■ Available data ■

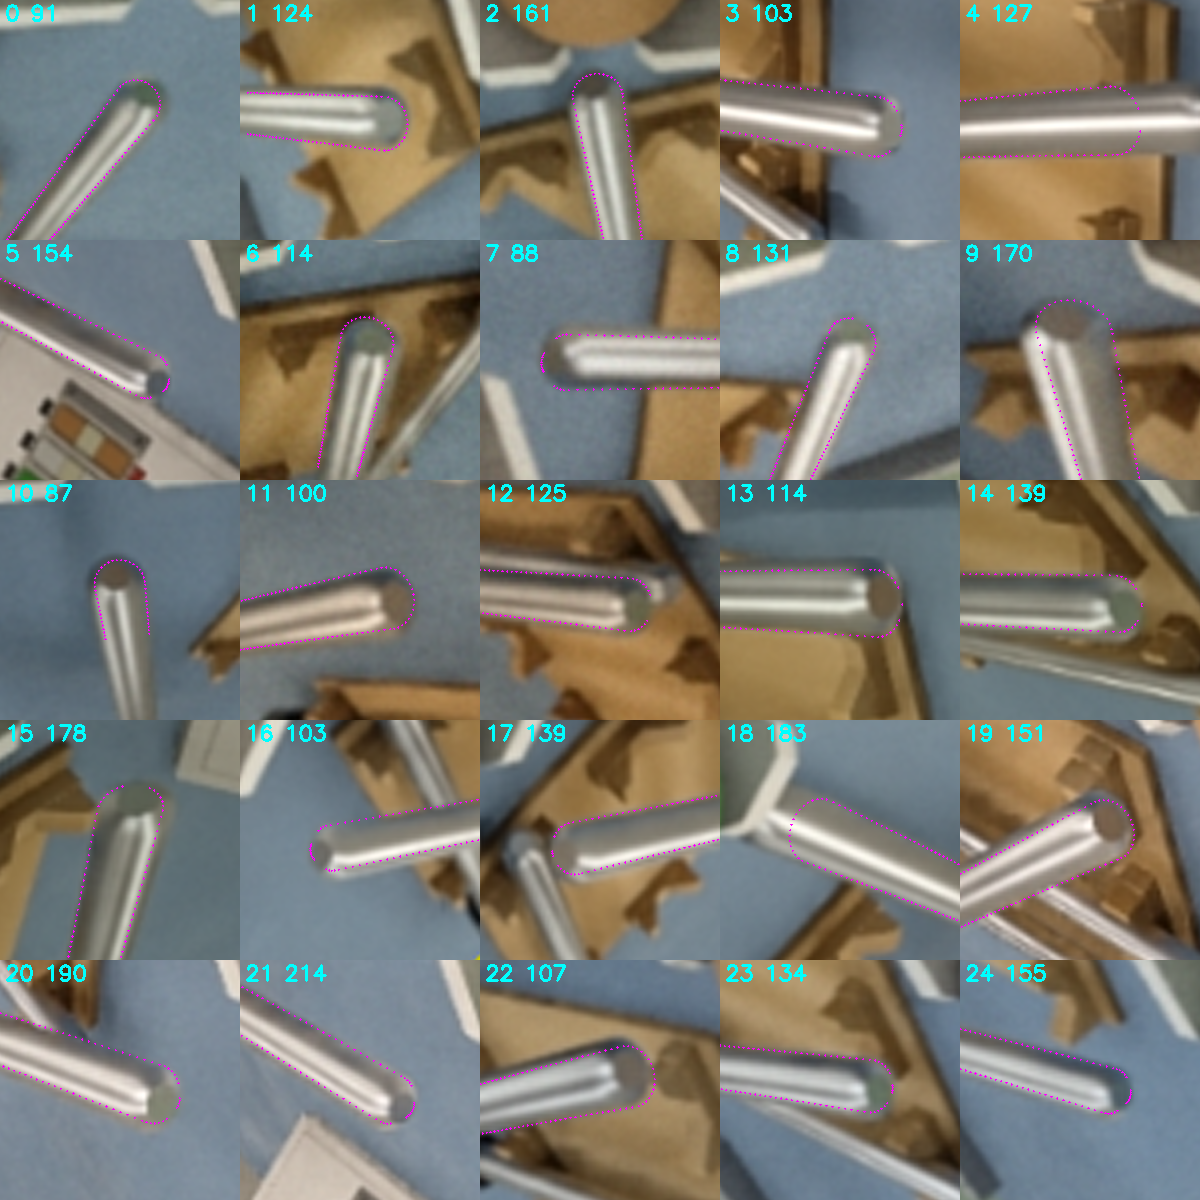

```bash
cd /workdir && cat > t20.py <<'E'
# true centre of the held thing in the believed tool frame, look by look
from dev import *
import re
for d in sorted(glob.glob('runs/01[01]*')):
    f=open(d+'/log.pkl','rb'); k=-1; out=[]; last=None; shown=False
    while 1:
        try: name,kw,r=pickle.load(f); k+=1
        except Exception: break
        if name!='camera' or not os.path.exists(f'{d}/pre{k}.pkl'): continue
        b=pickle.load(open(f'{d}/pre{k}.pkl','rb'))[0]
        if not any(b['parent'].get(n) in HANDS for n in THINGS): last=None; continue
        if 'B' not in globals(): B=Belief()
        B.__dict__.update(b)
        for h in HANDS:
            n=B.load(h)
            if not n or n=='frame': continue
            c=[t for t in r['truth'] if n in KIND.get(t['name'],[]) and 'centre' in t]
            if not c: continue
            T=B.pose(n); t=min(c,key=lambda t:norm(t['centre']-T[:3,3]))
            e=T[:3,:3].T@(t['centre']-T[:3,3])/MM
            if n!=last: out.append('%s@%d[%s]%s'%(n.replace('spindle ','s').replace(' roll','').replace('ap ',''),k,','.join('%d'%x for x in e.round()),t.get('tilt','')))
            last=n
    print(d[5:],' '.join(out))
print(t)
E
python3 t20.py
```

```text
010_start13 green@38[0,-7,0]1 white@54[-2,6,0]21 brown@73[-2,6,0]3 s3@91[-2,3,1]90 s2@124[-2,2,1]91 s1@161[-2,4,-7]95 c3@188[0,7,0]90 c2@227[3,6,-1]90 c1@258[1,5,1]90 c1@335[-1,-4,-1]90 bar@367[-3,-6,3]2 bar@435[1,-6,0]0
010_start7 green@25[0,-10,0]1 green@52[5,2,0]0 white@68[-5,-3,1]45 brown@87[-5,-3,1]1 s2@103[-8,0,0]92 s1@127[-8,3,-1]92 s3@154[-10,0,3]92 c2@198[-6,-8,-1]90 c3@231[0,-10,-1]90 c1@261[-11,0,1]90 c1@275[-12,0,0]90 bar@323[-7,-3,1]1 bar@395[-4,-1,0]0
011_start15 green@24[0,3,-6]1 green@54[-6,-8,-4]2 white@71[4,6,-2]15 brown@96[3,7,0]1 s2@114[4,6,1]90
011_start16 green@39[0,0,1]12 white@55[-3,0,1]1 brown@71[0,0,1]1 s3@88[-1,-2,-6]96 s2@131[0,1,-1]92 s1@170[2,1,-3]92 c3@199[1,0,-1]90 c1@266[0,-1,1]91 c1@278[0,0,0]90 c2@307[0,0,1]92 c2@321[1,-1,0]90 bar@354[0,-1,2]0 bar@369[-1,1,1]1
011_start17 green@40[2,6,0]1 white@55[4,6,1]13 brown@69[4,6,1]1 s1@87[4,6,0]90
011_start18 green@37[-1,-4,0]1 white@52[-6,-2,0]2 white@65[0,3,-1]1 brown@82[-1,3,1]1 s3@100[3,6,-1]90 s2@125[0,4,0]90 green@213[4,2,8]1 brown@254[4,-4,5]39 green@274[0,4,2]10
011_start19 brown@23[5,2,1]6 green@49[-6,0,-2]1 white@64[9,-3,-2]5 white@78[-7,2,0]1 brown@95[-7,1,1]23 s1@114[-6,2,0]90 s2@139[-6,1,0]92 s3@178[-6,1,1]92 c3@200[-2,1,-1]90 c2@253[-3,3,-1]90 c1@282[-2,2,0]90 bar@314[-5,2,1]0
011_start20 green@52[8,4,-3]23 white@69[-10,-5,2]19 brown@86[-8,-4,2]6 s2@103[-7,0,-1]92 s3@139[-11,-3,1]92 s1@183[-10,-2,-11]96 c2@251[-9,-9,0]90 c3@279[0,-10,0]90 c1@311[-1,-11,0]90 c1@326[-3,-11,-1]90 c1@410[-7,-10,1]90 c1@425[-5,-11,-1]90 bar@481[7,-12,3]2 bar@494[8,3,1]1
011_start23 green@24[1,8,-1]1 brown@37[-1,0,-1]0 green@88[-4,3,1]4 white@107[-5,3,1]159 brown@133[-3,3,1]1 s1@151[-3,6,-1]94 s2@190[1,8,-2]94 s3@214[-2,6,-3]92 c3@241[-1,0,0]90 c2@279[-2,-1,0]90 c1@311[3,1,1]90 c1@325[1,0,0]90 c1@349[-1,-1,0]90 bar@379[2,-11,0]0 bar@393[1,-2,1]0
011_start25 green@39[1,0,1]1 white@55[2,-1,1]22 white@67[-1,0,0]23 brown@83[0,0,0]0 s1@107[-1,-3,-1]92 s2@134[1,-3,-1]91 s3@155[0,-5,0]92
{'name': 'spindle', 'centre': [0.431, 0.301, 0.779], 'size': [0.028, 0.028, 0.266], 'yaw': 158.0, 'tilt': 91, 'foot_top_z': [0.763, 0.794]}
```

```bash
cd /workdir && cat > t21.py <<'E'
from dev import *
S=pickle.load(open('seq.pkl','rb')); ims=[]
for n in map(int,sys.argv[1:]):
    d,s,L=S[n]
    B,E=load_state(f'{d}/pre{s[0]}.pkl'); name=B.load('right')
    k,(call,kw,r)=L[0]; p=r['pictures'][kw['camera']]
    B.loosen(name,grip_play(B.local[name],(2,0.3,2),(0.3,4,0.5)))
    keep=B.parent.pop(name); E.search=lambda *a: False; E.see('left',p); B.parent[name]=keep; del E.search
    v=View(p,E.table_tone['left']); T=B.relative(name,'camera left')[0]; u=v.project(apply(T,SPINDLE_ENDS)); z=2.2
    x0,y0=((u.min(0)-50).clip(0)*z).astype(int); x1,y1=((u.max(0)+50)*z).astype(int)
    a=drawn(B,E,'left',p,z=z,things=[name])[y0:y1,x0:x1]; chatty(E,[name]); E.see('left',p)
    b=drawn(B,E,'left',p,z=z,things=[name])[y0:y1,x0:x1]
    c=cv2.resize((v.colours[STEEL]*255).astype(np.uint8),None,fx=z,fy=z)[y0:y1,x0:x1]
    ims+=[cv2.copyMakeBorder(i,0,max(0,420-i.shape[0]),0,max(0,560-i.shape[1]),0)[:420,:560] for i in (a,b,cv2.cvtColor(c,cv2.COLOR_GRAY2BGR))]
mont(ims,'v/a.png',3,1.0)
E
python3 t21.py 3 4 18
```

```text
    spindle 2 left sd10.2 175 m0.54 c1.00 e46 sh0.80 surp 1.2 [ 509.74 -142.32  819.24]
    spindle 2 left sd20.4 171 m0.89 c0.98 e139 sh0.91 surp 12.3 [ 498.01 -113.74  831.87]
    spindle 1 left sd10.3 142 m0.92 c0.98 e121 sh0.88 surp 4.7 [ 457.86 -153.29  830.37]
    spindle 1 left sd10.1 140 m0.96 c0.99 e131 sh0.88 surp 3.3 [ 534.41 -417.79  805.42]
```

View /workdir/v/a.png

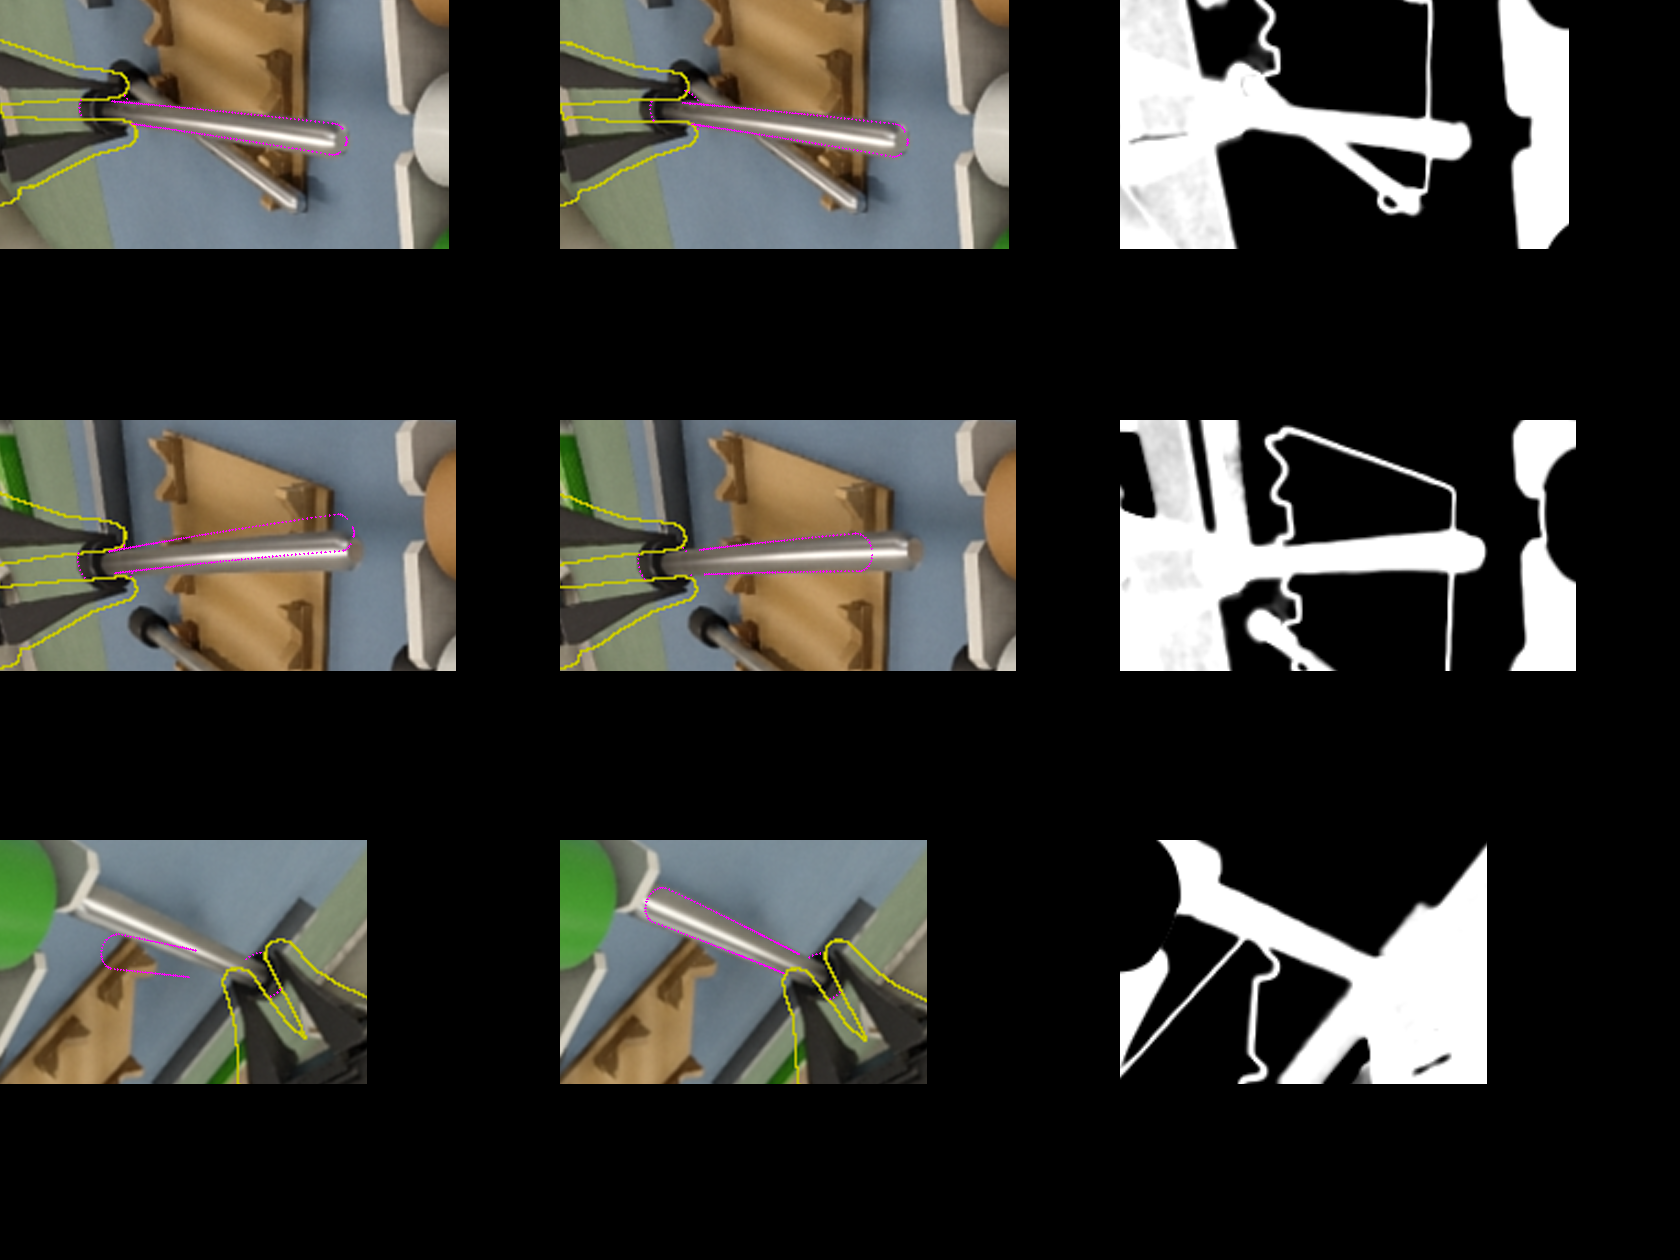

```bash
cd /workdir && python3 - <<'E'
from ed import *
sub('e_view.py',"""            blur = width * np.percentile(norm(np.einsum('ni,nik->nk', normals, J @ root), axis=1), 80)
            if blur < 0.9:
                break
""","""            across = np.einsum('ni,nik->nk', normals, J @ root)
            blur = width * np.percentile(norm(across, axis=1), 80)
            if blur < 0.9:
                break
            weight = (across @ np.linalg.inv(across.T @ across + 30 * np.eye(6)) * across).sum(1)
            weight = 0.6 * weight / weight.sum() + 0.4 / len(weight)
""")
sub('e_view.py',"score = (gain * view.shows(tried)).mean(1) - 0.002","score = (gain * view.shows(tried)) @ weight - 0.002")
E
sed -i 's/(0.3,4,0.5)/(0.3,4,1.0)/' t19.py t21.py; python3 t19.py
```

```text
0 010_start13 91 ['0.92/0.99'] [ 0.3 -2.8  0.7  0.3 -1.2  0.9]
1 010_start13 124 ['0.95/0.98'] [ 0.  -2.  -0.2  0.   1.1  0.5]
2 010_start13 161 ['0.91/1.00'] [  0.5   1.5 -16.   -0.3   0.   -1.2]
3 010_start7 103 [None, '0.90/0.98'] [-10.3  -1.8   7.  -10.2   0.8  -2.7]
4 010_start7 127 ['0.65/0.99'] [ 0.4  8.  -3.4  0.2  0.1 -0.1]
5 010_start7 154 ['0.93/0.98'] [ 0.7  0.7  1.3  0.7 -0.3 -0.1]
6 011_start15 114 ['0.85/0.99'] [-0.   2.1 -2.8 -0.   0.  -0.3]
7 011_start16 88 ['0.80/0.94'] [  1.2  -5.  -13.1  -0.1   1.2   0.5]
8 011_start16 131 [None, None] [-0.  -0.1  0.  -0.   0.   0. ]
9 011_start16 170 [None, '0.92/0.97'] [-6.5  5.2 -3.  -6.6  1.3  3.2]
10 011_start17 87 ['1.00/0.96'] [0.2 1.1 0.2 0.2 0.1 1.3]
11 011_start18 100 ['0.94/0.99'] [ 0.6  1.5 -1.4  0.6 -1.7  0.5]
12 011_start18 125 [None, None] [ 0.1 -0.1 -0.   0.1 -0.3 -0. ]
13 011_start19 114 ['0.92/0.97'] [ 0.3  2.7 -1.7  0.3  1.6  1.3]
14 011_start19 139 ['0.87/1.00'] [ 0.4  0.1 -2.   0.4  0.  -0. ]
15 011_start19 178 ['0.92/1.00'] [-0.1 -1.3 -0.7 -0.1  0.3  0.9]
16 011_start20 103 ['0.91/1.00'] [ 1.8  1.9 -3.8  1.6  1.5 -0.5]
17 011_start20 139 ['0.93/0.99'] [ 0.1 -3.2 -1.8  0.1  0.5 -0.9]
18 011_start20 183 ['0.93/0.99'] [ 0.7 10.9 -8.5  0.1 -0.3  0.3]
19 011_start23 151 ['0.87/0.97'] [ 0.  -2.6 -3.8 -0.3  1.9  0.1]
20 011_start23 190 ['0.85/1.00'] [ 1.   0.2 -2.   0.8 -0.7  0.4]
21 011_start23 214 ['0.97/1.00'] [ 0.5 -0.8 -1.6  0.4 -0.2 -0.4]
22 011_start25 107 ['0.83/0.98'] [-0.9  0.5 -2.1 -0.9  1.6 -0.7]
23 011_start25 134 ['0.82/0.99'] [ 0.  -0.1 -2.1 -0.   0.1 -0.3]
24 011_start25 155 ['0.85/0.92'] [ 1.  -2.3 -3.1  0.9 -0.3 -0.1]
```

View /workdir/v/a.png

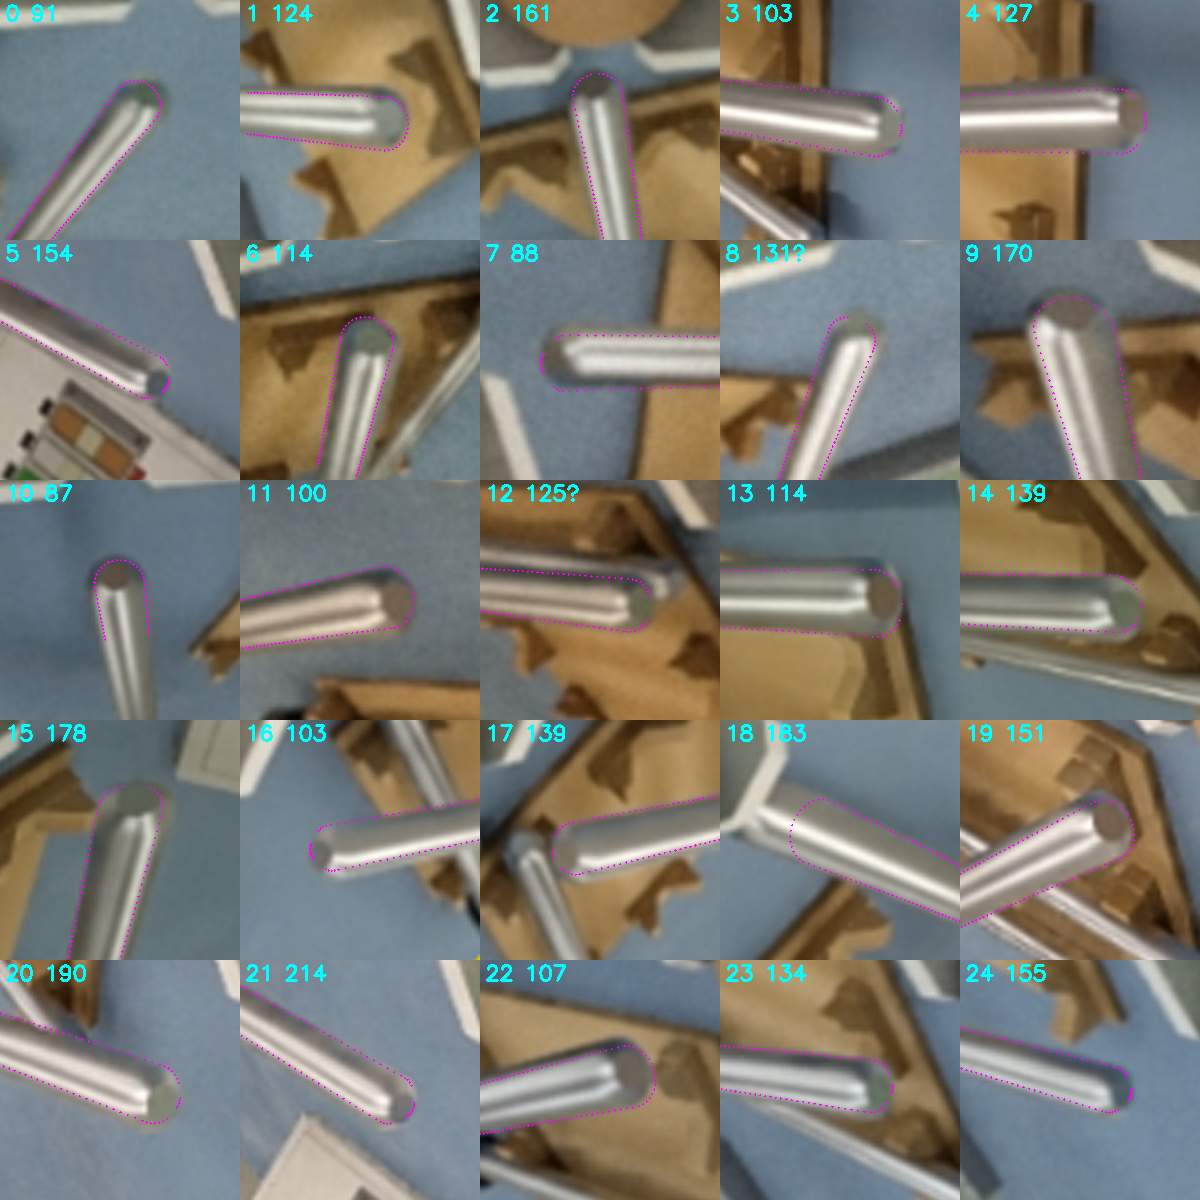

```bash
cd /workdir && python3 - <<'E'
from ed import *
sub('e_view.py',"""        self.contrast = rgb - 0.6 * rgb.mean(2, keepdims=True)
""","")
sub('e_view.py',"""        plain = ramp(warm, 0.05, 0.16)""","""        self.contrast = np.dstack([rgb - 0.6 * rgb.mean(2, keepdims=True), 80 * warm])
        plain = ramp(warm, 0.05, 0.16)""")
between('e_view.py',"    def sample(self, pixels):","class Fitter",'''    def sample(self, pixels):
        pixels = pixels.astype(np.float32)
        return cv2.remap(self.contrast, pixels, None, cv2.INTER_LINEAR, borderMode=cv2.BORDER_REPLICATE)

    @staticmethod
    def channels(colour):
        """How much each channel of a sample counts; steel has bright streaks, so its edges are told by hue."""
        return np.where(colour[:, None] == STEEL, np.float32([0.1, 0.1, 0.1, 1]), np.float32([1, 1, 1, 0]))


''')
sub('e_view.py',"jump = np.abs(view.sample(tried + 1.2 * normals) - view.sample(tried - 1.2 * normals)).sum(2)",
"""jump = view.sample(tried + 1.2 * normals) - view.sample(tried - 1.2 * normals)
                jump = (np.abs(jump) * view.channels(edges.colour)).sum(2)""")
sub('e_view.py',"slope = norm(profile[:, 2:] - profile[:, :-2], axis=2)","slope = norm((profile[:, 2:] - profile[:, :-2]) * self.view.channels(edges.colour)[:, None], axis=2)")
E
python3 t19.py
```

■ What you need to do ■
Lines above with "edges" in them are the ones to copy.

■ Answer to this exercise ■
        """How much each channel of a sample counts; steel has bright streaks, so its edges are told by hue."""
                jump = (np.abs(jump) * view.channels(edges.colour)).sum(2)""")
sub('e_view.py',"slope = norm(profile[:, 2:] - profile[:, :-2], axis=2)","slope = norm((profile[:, 2:] - profile[:, :-2]) * self.view.channels(edges.colour)[:, None], axis=2)")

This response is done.